El Rey arqueó una ceja y se levantó del trono. Su estatura hacía honor a su apodo de El grande.

Tras el asedio de la ciudad de Tebas, había mandado destruir todas las casas, una por una, y respetar los templos. La mujer que habían conducido hasta su presencia, estaba acusada de matar a uno de los mejores soldados de Alejandro Magno, Osidrio.

Los cabellos rizados de la mujer ondularon suavemente sobre su frente, mientras esperaba la respuesta del Rey invasor.

— Dime tu nombre — Exigió Alejandro.

La prisionera irguió la barbilla, mostrando sin percatarse la fina herida causada por una daga, rodeando su esbelto cuello.

— Timoclea — Respondió, con voz firme.

El Rey bajó la escalera que lo separaba de la prisionera en tres zancadas, mientras sus súbditos la obligaban a arrodillarse.

Timoclea forcejeó.

— Basta — Dijo el temible Rey, levantando la mano para que sus súbditos se detuvieran y la soltaran — Responde Timoclea de Tebas ¿Eres la asesina de uno de mis soldados?

Timoclea volvió a ponerse en pié. Miró una vez más de soslayo a sus hijos y apretó los puños de sus manos.
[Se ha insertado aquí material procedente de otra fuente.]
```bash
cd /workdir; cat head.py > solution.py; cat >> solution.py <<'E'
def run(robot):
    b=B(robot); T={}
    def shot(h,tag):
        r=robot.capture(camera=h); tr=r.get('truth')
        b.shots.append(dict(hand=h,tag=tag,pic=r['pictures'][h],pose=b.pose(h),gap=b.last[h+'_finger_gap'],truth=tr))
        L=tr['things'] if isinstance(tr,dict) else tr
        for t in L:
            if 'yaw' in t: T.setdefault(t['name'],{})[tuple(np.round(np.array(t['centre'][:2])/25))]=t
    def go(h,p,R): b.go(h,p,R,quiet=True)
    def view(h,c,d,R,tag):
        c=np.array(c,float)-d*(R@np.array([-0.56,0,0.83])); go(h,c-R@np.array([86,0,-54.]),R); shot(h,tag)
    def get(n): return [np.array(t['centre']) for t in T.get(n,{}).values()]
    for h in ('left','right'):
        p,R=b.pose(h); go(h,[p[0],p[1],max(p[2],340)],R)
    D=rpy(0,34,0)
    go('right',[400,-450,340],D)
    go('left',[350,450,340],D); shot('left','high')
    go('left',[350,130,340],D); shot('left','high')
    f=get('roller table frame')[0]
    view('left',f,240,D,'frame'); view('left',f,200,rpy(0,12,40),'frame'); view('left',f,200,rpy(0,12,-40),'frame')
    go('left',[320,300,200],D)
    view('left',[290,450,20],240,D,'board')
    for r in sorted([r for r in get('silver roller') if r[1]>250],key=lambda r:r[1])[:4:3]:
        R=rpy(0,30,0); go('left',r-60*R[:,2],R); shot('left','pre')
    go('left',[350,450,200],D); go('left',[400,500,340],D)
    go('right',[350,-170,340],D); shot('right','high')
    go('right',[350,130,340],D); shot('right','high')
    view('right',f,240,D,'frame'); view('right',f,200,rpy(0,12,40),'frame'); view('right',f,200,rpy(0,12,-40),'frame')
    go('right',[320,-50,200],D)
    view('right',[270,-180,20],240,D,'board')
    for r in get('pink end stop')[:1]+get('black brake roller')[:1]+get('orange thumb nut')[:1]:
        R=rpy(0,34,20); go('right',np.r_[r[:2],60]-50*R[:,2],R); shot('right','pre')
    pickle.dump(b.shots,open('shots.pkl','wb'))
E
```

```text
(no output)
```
— No era un soldado, sino un perro rabioso — Replicó con coraje.

Alejandro no mudó su expresión y continuó analizando a la mujer.

Las violaciones eran habituales en la guerra, y si permitía que la mujeres se vengaran así de sus captores, podría iniciarse una peligrosa rebelión. No debía ser indulgente, ni siquiera con el inocente.

— Responde — Repitió el Rey — ¿Eres o no la asesina de Osidro?

Timoclea dejó escapar una especie de quejido, y se llevó a la cara una mano para taparse la boca. Acto seguido, enderezó su espalda y adoptó una postura que denotaba un gran dominio de si misma.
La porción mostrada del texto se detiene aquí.